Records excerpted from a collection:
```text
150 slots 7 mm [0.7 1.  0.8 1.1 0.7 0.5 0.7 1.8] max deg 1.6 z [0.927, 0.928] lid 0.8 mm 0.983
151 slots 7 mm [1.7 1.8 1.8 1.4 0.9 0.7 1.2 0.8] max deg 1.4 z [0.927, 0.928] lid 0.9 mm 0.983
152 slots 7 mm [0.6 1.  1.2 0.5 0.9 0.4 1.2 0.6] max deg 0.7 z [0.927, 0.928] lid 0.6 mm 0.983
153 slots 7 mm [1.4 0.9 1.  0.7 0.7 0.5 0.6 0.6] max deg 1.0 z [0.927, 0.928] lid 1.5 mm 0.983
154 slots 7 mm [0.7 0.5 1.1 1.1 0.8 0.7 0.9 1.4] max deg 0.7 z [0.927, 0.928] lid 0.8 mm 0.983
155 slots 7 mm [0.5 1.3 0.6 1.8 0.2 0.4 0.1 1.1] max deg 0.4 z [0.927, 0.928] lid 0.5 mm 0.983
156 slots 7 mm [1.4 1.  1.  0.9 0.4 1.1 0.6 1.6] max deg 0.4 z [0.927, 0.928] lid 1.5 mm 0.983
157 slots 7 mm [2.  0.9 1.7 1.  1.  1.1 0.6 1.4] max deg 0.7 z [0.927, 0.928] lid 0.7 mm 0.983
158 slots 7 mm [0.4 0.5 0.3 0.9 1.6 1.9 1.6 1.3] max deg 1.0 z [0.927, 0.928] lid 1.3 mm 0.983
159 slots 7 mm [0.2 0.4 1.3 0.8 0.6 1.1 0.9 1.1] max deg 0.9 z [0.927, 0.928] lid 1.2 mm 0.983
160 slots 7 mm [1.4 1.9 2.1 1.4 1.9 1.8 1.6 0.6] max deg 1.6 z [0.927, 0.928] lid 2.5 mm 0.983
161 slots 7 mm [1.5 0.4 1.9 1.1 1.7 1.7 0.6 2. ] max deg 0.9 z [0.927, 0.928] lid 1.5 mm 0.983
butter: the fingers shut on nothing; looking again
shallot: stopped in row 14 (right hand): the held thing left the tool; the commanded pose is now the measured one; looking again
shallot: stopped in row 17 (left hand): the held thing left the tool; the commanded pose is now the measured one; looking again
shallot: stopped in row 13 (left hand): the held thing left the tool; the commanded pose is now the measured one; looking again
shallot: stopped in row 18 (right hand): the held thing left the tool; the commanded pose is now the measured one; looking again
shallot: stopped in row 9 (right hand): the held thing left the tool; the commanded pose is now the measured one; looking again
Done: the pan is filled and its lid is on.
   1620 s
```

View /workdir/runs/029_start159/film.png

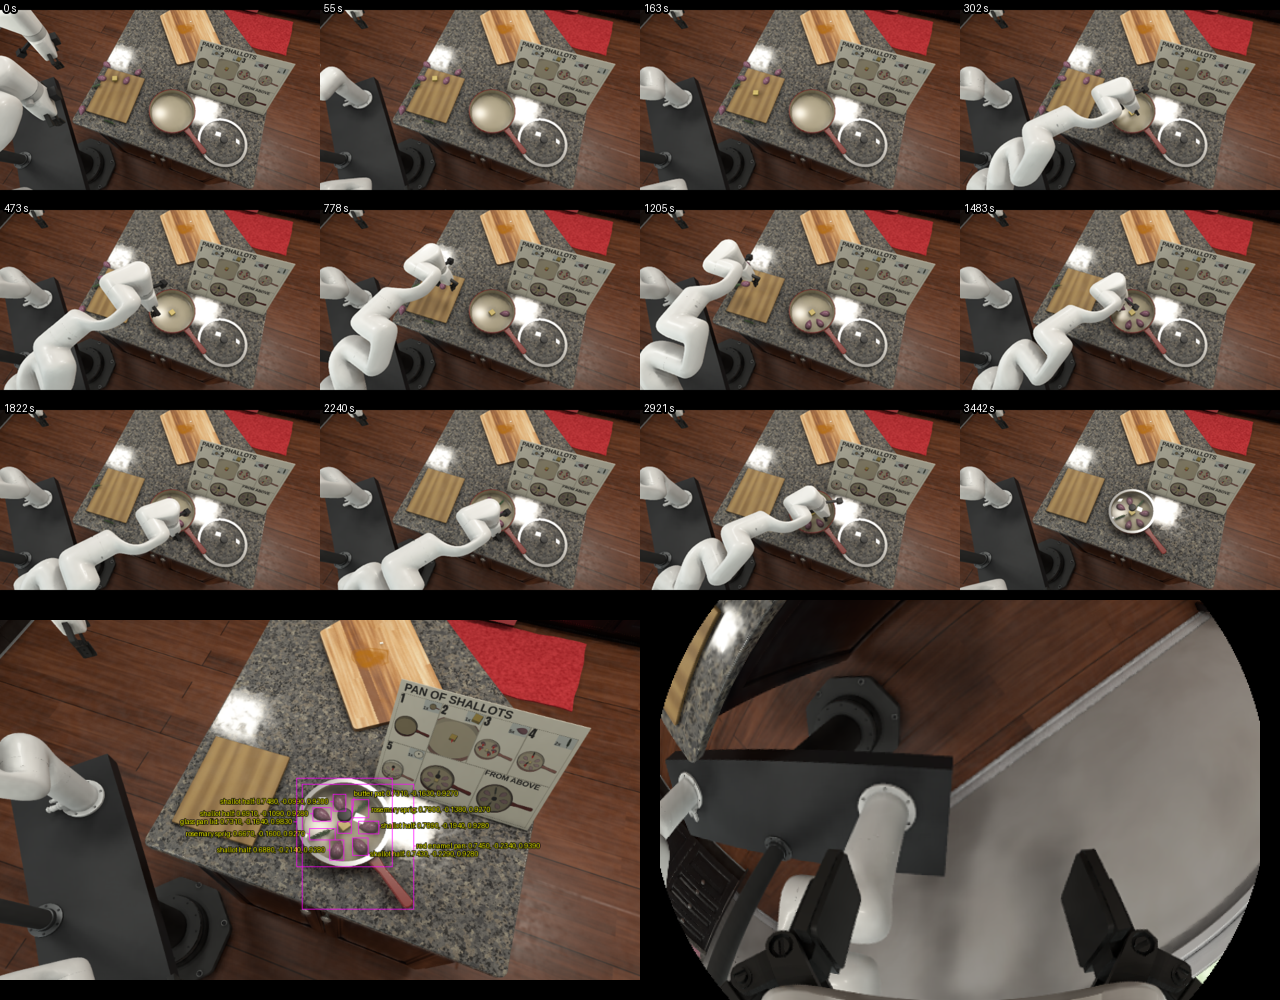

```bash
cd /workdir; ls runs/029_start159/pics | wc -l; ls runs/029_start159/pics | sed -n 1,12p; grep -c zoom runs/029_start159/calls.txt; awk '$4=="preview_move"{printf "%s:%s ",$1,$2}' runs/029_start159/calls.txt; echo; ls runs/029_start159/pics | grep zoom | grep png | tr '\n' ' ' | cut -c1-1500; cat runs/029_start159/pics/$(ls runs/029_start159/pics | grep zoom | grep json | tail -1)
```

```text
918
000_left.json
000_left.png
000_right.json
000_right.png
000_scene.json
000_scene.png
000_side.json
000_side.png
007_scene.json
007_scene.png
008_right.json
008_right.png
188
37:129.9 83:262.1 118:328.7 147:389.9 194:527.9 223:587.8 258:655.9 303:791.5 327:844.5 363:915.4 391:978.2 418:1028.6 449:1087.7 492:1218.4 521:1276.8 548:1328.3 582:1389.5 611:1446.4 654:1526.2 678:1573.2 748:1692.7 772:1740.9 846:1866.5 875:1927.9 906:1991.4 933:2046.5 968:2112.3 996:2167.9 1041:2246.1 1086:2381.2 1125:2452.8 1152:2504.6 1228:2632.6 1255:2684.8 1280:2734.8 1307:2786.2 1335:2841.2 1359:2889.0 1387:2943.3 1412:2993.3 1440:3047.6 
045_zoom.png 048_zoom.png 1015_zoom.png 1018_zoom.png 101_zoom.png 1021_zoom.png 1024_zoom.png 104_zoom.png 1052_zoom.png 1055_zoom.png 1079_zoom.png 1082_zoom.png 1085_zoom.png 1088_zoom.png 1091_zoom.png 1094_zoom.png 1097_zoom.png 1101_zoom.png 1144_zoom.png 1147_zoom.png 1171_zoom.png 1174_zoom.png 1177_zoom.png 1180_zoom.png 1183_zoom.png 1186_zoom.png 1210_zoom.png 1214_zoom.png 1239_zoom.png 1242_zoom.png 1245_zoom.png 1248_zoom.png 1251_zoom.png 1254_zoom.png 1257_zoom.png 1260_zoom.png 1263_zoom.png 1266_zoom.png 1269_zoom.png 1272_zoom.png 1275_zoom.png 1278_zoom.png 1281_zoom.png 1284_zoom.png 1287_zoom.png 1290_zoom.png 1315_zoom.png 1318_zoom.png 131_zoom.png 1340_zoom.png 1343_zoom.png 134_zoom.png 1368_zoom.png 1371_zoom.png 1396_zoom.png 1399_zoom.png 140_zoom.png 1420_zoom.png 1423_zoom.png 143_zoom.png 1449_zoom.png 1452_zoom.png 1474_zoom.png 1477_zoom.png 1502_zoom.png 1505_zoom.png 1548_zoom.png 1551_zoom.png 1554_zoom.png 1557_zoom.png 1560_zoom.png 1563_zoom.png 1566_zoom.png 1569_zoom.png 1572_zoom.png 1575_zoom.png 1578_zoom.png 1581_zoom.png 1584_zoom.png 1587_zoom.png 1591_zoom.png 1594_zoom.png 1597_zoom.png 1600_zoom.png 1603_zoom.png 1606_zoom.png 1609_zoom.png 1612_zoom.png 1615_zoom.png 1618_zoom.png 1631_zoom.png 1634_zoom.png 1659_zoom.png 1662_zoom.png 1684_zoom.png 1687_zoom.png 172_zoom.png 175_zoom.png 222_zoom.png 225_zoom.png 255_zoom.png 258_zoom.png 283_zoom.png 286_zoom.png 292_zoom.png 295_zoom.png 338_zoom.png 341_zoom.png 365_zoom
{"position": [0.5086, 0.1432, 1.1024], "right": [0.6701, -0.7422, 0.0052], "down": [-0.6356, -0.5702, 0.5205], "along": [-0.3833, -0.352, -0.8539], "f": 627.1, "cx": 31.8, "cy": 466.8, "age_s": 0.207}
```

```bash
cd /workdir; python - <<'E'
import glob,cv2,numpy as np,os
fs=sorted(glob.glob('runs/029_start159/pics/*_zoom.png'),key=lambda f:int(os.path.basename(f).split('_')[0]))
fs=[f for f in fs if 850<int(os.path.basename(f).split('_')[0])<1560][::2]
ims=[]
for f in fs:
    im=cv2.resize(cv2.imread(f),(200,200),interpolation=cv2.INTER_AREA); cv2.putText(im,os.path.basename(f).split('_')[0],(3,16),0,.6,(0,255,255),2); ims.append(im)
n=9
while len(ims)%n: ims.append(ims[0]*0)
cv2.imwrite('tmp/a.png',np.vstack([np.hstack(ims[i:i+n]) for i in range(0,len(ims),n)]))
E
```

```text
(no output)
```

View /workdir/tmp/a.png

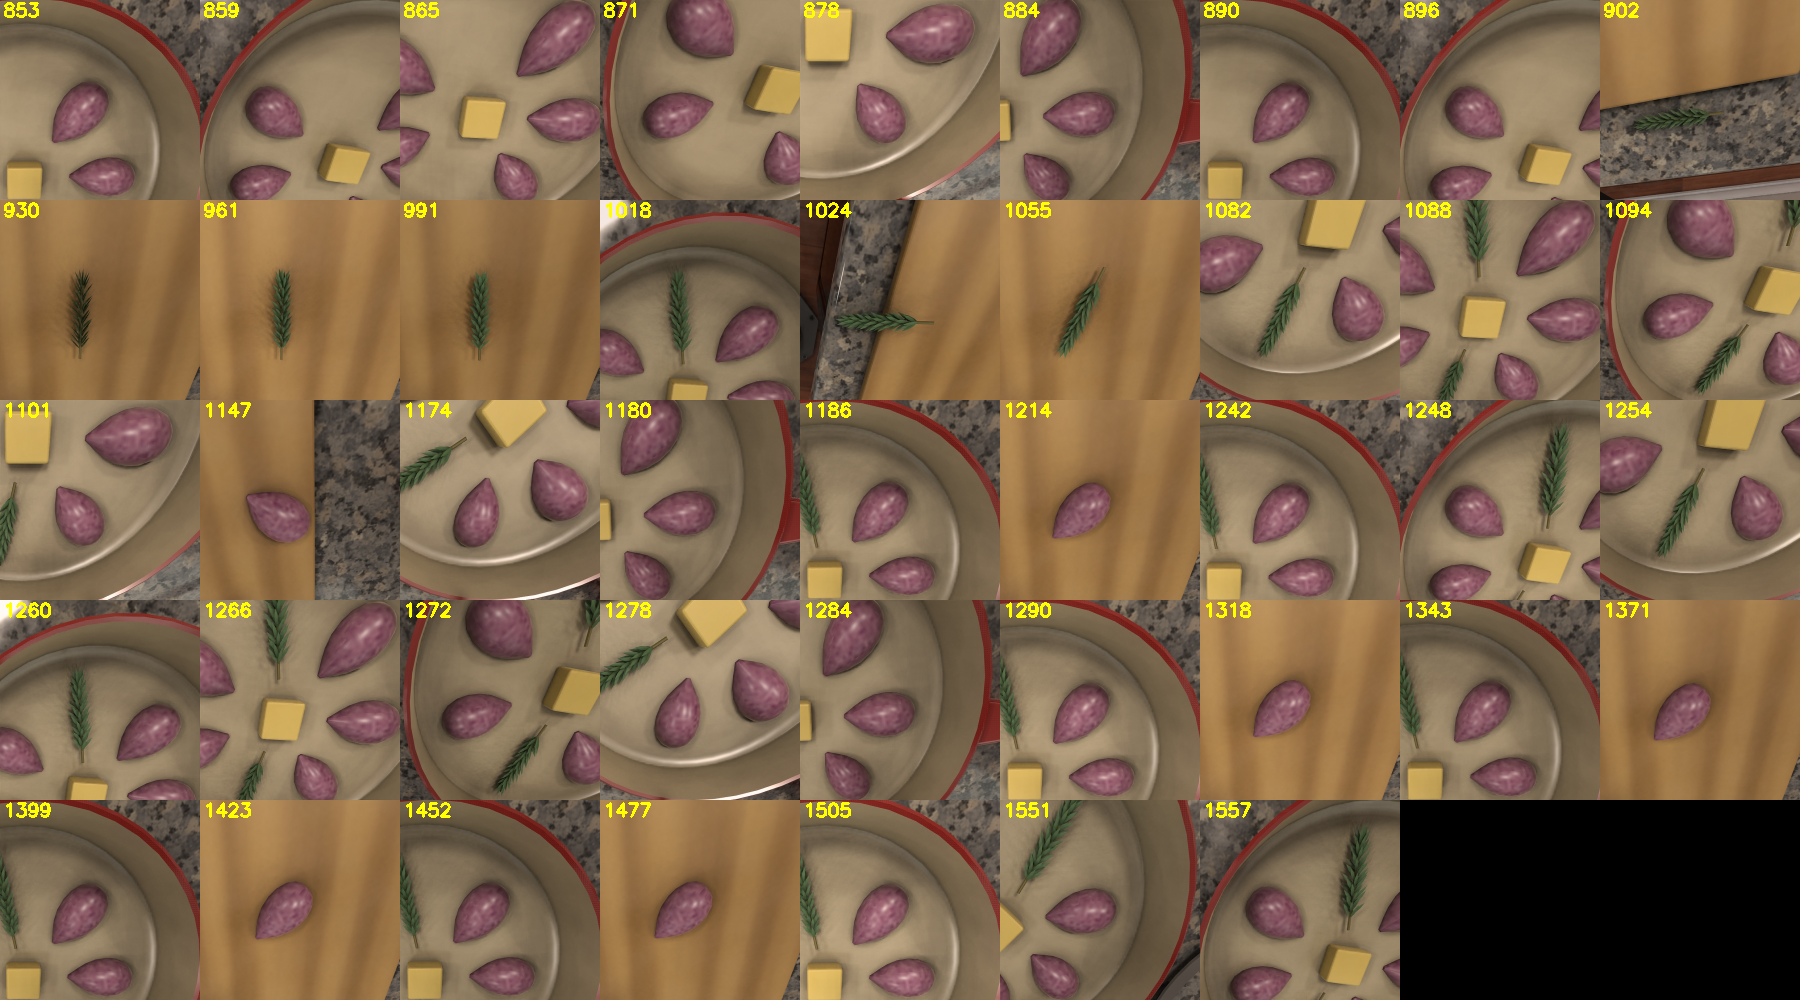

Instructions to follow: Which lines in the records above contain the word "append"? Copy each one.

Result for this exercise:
    im=cv2.resize(cv2.imread(f),(200,200),interpolation=cv2.INTER_AREA); cv2.putText(im,os.path.basename(f).split('_')[0],(3,16),0,.6,(0,255,255),2); ims.append(im)
while len(ims)%n: ims.append(ims[0]*0)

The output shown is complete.